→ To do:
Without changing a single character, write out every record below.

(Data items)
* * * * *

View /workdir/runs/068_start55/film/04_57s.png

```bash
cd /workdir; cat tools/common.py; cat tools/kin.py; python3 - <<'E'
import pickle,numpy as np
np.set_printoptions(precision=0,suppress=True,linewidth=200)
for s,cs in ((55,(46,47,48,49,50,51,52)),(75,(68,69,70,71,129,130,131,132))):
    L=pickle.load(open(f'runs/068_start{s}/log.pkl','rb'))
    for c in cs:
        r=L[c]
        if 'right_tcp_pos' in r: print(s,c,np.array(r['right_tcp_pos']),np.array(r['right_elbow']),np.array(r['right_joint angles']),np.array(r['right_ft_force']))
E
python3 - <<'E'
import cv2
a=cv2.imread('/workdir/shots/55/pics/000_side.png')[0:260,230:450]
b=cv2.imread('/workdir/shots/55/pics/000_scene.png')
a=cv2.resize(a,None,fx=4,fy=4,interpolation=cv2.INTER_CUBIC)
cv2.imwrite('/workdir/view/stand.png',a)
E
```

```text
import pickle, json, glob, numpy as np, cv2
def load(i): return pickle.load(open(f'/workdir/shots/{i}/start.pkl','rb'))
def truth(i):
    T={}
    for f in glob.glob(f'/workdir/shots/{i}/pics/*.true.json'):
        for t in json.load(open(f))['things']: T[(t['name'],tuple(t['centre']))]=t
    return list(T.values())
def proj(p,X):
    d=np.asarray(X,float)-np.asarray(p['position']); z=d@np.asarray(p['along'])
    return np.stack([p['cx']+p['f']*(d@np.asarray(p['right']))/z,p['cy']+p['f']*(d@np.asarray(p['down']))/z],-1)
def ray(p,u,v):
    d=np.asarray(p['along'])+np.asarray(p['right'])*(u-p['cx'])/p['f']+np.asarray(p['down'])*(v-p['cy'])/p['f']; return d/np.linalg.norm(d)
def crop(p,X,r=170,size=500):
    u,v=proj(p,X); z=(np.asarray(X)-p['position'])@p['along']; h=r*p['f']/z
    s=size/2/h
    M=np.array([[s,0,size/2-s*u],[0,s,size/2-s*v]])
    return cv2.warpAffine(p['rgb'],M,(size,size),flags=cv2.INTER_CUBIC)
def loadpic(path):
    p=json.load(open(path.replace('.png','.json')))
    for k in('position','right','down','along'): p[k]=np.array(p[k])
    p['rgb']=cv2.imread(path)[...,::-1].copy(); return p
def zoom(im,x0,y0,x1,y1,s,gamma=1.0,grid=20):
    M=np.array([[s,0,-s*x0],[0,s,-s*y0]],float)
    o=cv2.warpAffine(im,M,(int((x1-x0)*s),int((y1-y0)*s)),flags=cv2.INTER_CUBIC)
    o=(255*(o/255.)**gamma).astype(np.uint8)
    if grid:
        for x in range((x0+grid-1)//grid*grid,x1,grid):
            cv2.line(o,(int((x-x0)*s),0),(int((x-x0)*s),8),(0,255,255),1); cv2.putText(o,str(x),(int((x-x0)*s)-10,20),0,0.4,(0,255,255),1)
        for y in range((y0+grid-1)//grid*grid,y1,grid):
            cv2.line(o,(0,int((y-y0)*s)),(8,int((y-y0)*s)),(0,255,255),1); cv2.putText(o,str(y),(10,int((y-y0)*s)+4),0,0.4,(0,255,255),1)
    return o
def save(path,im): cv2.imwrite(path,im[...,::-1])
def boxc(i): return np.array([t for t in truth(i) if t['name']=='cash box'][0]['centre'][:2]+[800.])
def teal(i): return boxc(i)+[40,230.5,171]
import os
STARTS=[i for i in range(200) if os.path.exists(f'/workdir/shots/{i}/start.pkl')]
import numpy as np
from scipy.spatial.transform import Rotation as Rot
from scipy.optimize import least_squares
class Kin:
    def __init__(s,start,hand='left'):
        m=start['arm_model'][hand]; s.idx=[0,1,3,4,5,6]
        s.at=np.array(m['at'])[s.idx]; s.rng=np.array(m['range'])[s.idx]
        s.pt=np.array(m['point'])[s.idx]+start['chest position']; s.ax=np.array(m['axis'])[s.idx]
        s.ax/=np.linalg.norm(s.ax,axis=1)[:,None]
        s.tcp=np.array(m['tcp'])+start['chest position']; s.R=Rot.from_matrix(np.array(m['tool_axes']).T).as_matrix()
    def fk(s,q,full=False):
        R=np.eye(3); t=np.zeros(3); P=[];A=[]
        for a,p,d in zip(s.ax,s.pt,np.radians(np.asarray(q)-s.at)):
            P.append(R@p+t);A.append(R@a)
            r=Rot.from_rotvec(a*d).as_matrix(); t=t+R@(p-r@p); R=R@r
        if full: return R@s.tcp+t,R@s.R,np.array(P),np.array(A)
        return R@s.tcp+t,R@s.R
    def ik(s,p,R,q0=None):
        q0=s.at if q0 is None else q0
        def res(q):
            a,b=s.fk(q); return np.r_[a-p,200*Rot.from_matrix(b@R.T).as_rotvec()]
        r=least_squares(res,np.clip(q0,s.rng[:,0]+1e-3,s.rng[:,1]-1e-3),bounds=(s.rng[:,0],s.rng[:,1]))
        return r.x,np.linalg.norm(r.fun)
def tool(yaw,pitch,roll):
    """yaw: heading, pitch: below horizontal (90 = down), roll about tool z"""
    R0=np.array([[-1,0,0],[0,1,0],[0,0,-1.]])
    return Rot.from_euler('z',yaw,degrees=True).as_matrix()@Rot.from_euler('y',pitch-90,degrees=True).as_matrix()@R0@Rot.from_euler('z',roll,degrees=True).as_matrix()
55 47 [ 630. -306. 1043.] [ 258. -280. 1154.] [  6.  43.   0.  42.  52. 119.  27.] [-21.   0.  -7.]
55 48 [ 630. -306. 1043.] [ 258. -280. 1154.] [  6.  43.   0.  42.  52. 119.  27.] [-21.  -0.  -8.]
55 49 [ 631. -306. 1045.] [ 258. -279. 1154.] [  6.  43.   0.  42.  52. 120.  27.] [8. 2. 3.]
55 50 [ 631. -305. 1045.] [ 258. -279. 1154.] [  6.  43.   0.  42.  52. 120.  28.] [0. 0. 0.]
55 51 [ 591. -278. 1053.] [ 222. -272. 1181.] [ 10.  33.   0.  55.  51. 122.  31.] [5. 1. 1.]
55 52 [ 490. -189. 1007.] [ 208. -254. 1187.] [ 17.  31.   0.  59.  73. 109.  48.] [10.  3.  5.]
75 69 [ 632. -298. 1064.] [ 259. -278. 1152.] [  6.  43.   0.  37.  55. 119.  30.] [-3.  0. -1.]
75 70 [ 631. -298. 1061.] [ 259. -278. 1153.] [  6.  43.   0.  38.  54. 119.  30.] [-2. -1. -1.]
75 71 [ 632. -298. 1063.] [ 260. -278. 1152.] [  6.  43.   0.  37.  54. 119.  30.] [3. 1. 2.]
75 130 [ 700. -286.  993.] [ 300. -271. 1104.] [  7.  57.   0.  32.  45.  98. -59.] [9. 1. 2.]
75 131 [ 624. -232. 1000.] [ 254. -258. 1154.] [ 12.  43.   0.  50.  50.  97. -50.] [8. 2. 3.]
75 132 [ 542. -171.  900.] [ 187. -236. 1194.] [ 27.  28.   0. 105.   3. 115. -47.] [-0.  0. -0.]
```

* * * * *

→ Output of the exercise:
View /workdir/runs/068_start55/film/04_57s.png

```bash
cd /workdir; cat tools/common.py; cat tools/kin.py; python3 - <<'E'
import pickle,numpy as np
np.set_printoptions(precision=0,suppress=True,linewidth=200)
for s,cs in ((55,(46,47,48,49,50,51,52)),(75,(68,69,70,71,129,130,131,132))):
    L=pickle.load(open(f'runs/068_start{s}/log.pkl','rb'))
    for c in cs:
        r=L[c]
        if 'right_tcp_pos' in r: print(s,c,np.array(r['right_tcp_pos']),np.array(r['right_elbow']),np.array(r['right_joint angles']),np.array(r['right_ft_force']))
E
python3 - <<'E'
import cv2
a=cv2.imread('/workdir/shots/55/pics/000_side.png')[0:260,230:450]
b=cv2.imread('/workdir/shots/55/pics/000_scene.png')
a=cv2.resize(a,None,fx=4,fy=4,interpolation=cv2.INTER_CUBIC)
cv2.imwrite('/workdir/view/stand.png',a)
E
```

```text
import pickle, json, glob, numpy as np, cv2
def load(i): return pickle.load(open(f'/workdir/shots/{i}/start.pkl','rb'))
def truth(i):
    T={}
    for f in glob.glob(f'/workdir/shots/{i}/pics/*.true.json'):
        for t in json.load(open(f))['things']: T[(t['name'],tuple(t['centre']))]=t
    return list(T.values())
def proj(p,X):
    d=np.asarray(X,float)-np.asarray(p['position']); z=d@np.asarray(p['along'])
    return np.stack([p['cx']+p['f']*(d@np.asarray(p['right']))/z,p['cy']+p['f']*(d@np.asarray(p['down']))/z],-1)
def ray(p,u,v):
    d=np.asarray(p['along'])+np.asarray(p['right'])*(u-p['cx'])/p['f']+np.asarray(p['down'])*(v-p['cy'])/p['f']; return d/np.linalg.norm(d)
def crop(p,X,r=170,size=500):
    u,v=proj(p,X); z=(np.asarray(X)-p['position'])@p['along']; h=r*p['f']/z
    s=size/2/h
    M=np.array([[s,0,size/2-s*u],[0,s,size/2-s*v]])
    return cv2.warpAffine(p['rgb'],M,(size,size),flags=cv2.INTER_CUBIC)
def loadpic(path):
    p=json.load(open(path.replace('.png','.json')))
    for k in('position','right','down','along'): p[k]=np.array(p[k])
    p['rgb']=cv2.imread(path)[...,::-1].copy(); return p
def zoom(im,x0,y0,x1,y1,s,gamma=1.0,grid=20):
    M=np.array([[s,0,-s*x0],[0,s,-s*y0]],float)
    o=cv2.warpAffine(im,M,(int((x1-x0)*s),int((y1-y0)*s)),flags=cv2.INTER_CUBIC)
    o=(255*(o/255.)**gamma).astype(np.uint8)
    if grid:
        for x in range((x0+grid-1)//grid*grid,x1,grid):
            cv2.line(o,(int((x-x0)*s),0),(int((x-x0)*s),8),(0,255,255),1); cv2.putText(o,str(x),(int((x-x0)*s)-10,20),0,0.4,(0,255,255),1)
        for y in range((y0+grid-1)//grid*grid,y1,grid):
            cv2.line(o,(0,int((y-y0)*s)),(8,int((y-y0)*s)),(0,255,255),1); cv2.putText(o,str(y),(10,int((y-y0)*s)+4),0,0.4,(0,255,255),1)
    return o
def save(path,im): cv2.imwrite(path,im[...,::-1])
def boxc(i): return np.array([t for t in truth(i) if t['name']=='cash box'][0]['centre'][:2]+[800.])
def teal(i): return boxc(i)+[40,230.5,171]
import os
STARTS=[i for i in range(200) if os.path.exists(f'/workdir/shots/{i}/start.pkl')]
import numpy as np
from scipy.spatial.transform import Rotation as Rot
from scipy.optimize import least_squares
class Kin:
    def __init__(s,start,hand='left'):
        m=start['arm_model'][hand]; s.idx=[0,1,3,4,5,6]
        s.at=np.array(m['at'])[s.idx]; s.rng=np.array(m['range'])[s.idx]
        s.pt=np.array(m['point'])[s.idx]+start['chest position']; s.ax=np.array(m['axis'])[s.idx]
        s.ax/=np.linalg.norm(s.ax,axis=1)[:,None]
        s.tcp=np.array(m['tcp'])+start['chest position']; s.R=Rot.from_matrix(np.array(m['tool_axes']).T).as_matrix()
    def fk(s,q,full=False):
        R=np.eye(3); t=np.zeros(3); P=[];A=[]
        for a,p,d in zip(s.ax,s.pt,np.radians(np.asarray(q)-s.at)):
            P.append(R@p+t);A.append(R@a)
            r=Rot.from_rotvec(a*d).as_matrix(); t=t+R@(p-r@p); R=R@r
        if full: return R@s.tcp+t,R@s.R,np.array(P),np.array(A)
        return R@s.tcp+t,R@s.R
    def ik(s,p,R,q0=None):
        q0=s.at if q0 is None else q0
        def res(q):
            a,b=s.fk(q); return np.r_[a-p,200*Rot.from_matrix(b@R.T).as_rotvec()]
        r=least_squares(res,np.clip(q0,s.rng[:,0]+1e-3,s.rng[:,1]-1e-3),bounds=(s.rng[:,0],s.rng[:,1]))
        return r.x,np.linalg.norm(r.fun)
def tool(yaw,pitch,roll):
    """yaw: heading, pitch: below horizontal (90 = down), roll about tool z"""
    R0=np.array([[-1,0,0],[0,1,0],[0,0,-1.]])
    return Rot.from_euler('z',yaw,degrees=True).as_matrix()@Rot.from_euler('y',pitch-90,degrees=True).as_matrix()@R0@Rot.from_euler('z',roll,degrees=True).as_matrix()
55 47 [ 630. -306. 1043.] [ 258. -280. 1154.] [  6.  43.   0.  42.  52. 119.  27.] [-21.   0.  -7.]
55 48 [ 630. -306. 1043.] [ 258. -280. 1154.] [  6.  43.   0.  42.  52. 119.  27.] [-21.  -0.  -8.]
55 49 [ 631. -306. 1045.] [ 258. -279. 1154.] [  6.  43.   0.  42.  52. 120.  27.] [8. 2. 3.]
55 50 [ 631. -305. 1045.] [ 258. -279. 1154.] [  6.  43.   0.  42.  52. 120.  28.] [0. 0. 0.]
55 51 [ 591. -278. 1053.] [ 222. -272. 1181.] [ 10.  33.   0.  55.  51. 122.  31.] [5. 1. 1.]
55 52 [ 490. -189. 1007.] [ 208. -254. 1187.] [ 17.  31.   0.  59.  73. 109.  48.] [10.  3.  5.]
75 69 [ 632. -298. 1064.] [ 259. -278. 1152.] [  6.  43.   0.  37.  55. 119.  30.] [-3.  0. -1.]
75 70 [ 631. -298. 1061.] [ 259. -278. 1153.] [  6.  43.   0.  38.  54. 119.  30.] [-2. -1. -1.]
75 71 [ 632. -298. 1063.] [ 260. -278. 1152.] [  6.  43.   0.  37.  54. 119.  30.] [3. 1. 2.]
75 130 [ 700. -286.  993.] [ 300. -271. 1104.] [  7.  57.   0.  32.  45.  98. -59.] [9. 1. 2.]
75 131 [ 624. -232. 1000.] [ 254. -258. 1154.] [ 12.  43.   0.  50.  50.  97. -50.] [8. 2. 3.]
75 132 [ 542. -171.  900.] [ 187. -236. 1194.] [ 27.  28.   0. 105.   3. 115. -47.] [-0.  0. -0.]
```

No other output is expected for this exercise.